Deprecated: Please use Composition.moveTo().

###Composition.moveTo(id, target[, options])

Utility wrapper around Composition.transform().

###Composition.rotateTo(id, target[, options])

Utility wrapper around Composition.transform().

###Composition.reflectOwnX(id[, options])

Utility wrapper around Composition.transform(). Note that this rotates the figure about its own axes. Not the axes of the composition.

###Composition.reflectOwnY(id[, options])

Utility wrapper around Composition.transform(). Note that this rotates the figure about its own axes. Not the axes of the composition.

###Composition.transform(id, transform[, options])

Sets the transform of a figure within a Composition by its ID. transform is an object which defaults to:

{
  position: [x, y],   // A target position to where the figure should be moved. Defaults to the starting position of the figure.
  rotation: <angle>,  // A target angle of rotation for the figure. Defaults to the starting rotation of the figure.
  reflection: {
    x: <bool>, // Whether to rotate the figure about its own x-axis.
    y: <bool>, // Whether to rotate the figure about its own y-axis.
  },
}

Note reflections is always processed before any other transformation, if you need to rotate before reflection, you'll need to do this in two separate operations.

tranform() also takes an optional options object which defaults to {snap: true}.
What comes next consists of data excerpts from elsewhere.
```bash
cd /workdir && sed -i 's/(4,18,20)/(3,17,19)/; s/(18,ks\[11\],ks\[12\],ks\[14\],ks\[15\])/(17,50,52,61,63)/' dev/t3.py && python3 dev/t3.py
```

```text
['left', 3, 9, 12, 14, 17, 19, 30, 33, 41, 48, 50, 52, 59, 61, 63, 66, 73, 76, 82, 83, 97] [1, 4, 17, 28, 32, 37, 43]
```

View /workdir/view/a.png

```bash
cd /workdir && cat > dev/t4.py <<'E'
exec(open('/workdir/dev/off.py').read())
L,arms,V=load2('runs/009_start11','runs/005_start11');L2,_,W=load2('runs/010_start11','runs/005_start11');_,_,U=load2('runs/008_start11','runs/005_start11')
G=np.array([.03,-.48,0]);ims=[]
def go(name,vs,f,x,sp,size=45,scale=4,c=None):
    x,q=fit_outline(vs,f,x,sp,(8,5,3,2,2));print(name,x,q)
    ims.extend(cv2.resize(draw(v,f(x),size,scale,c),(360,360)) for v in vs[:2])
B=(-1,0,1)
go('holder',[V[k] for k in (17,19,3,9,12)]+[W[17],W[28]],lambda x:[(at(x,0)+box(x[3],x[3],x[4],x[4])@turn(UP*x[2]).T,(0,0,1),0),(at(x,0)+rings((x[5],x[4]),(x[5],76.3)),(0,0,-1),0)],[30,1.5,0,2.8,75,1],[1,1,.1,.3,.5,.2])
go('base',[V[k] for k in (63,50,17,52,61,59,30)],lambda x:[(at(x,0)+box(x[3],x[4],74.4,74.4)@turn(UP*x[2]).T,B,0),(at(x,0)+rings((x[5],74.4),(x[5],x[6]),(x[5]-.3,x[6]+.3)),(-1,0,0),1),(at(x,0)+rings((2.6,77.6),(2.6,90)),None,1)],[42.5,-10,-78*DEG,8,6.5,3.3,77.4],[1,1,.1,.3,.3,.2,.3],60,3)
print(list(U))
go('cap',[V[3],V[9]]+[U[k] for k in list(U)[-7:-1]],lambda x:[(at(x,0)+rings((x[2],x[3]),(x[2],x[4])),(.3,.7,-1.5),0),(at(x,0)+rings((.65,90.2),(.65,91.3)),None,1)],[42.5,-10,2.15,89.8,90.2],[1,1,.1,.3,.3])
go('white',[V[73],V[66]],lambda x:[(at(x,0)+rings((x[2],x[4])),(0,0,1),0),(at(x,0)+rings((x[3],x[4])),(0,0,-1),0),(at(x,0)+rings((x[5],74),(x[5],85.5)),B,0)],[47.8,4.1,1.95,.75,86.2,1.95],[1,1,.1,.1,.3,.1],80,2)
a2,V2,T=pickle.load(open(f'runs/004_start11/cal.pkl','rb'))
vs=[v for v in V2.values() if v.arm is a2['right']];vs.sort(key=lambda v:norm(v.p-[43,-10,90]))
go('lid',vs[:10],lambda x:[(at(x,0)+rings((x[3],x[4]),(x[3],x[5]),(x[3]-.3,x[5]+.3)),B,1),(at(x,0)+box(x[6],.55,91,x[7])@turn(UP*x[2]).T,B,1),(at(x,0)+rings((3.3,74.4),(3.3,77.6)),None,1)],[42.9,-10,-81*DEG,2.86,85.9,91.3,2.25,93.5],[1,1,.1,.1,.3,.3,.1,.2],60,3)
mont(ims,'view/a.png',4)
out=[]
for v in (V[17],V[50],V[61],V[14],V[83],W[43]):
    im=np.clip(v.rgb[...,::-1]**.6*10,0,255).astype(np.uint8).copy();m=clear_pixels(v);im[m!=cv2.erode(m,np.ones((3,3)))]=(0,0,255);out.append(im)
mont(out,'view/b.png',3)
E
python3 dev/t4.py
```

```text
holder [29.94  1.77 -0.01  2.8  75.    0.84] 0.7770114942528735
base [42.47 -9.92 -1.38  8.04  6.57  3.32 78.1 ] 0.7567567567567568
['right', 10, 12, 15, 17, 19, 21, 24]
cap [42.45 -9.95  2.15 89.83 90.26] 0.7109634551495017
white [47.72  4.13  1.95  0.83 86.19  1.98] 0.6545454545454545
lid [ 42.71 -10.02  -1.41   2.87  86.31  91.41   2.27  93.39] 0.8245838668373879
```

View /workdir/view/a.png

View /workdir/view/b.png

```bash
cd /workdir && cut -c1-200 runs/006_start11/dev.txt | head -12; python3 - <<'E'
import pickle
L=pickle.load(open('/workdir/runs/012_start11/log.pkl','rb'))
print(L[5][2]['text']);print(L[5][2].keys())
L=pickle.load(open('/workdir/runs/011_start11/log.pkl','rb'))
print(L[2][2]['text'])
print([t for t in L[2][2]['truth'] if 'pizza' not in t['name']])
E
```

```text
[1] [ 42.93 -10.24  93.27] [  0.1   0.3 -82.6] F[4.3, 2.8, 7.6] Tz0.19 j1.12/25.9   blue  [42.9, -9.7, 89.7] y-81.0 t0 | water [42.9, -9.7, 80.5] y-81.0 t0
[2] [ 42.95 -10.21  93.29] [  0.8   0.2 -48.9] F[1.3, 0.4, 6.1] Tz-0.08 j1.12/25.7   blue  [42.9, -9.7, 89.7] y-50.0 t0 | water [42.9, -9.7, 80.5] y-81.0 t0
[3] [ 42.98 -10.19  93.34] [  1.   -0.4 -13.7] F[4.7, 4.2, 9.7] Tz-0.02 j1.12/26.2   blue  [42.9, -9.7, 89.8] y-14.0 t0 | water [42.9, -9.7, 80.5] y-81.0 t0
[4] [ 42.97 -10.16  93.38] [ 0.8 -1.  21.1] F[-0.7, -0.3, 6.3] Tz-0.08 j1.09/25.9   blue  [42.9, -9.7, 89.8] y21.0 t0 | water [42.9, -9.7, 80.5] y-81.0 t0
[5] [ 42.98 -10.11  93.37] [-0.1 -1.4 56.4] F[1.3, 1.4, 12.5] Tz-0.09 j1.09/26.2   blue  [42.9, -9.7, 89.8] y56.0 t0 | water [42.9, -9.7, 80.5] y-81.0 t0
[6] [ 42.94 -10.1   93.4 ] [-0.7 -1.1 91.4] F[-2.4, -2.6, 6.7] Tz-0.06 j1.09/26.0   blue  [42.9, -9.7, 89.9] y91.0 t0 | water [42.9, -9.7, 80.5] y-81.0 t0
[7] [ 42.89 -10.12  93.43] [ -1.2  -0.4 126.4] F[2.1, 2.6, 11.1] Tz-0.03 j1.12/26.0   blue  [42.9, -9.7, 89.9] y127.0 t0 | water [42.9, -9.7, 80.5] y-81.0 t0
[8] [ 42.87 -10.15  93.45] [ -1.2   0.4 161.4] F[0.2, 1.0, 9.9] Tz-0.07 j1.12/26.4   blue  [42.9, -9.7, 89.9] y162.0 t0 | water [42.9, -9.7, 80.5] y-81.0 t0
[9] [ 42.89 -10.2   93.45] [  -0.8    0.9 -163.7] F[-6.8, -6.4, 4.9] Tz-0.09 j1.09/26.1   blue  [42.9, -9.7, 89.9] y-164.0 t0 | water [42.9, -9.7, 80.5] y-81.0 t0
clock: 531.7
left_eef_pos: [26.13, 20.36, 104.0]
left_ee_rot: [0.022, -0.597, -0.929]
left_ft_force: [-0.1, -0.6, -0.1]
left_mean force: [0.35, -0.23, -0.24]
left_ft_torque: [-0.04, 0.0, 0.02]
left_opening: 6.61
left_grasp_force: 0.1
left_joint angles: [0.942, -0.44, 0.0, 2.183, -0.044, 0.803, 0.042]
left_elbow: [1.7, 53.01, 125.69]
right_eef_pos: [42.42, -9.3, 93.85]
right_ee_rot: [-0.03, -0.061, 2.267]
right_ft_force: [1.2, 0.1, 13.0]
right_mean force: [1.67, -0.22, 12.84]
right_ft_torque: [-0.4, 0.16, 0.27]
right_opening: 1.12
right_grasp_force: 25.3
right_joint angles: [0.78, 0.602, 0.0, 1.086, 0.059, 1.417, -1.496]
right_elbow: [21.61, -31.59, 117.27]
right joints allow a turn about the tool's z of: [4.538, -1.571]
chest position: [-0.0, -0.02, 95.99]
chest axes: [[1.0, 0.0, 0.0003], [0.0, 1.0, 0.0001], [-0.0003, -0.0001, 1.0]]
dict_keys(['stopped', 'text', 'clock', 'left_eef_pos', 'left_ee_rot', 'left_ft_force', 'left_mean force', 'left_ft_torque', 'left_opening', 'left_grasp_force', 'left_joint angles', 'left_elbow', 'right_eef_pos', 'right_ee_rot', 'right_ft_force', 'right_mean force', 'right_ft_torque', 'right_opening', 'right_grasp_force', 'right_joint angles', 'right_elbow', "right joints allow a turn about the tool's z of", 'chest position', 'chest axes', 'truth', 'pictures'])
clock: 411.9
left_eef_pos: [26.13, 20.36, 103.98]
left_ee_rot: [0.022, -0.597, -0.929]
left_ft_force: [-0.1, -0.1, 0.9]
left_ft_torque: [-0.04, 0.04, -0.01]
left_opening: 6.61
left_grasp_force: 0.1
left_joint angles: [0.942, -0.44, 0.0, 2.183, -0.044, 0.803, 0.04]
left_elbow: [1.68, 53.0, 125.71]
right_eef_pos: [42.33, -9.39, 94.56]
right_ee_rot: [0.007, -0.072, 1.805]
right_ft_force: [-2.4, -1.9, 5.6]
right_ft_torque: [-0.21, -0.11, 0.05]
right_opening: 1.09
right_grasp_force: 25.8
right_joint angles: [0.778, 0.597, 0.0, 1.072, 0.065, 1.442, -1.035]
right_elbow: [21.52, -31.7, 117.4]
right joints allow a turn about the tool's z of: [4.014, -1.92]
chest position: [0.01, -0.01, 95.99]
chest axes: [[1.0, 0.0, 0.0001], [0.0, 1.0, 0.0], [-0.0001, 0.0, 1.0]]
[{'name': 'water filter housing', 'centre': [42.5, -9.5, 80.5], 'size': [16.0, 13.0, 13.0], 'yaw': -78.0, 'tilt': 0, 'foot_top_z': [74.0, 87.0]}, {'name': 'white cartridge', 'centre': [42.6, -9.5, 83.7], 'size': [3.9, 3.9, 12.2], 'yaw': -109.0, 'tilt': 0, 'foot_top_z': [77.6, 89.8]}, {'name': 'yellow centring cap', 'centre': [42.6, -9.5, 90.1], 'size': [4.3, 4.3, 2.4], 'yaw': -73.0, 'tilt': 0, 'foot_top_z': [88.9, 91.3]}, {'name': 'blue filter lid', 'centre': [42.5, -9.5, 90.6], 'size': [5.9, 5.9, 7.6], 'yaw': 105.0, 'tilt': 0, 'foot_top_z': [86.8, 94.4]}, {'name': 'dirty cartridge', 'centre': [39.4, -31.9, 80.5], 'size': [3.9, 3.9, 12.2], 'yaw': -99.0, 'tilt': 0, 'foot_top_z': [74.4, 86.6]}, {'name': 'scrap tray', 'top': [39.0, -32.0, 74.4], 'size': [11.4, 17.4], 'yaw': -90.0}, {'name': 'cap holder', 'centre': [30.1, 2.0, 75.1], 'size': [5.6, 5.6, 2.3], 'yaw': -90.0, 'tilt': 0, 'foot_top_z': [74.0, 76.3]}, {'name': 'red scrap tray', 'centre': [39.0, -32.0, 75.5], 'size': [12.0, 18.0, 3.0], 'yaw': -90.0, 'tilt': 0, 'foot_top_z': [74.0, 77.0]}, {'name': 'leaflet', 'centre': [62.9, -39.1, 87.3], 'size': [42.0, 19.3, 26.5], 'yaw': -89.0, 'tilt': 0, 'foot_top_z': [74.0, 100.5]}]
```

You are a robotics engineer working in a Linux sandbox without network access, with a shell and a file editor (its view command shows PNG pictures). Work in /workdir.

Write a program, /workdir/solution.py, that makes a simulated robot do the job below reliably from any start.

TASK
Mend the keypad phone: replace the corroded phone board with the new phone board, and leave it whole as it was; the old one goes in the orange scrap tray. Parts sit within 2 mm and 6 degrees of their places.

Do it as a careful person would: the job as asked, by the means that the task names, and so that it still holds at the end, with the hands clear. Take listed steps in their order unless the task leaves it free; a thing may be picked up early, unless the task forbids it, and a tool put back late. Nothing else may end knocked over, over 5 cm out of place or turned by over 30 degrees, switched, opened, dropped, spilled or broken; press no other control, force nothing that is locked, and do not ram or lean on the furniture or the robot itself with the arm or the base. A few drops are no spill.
Returns an object with information about the outcome of the operation:

{
  start: [x, y],  // starting position
  target: [x, y], // the given destination position
  final: [x, y],  // the final position of the figure
  snapped: bool,  // whether the final position was affected by a snap
}

###Composition.overlapping()

Retrieves a list of Figure IDs which are overlapping with another Figure.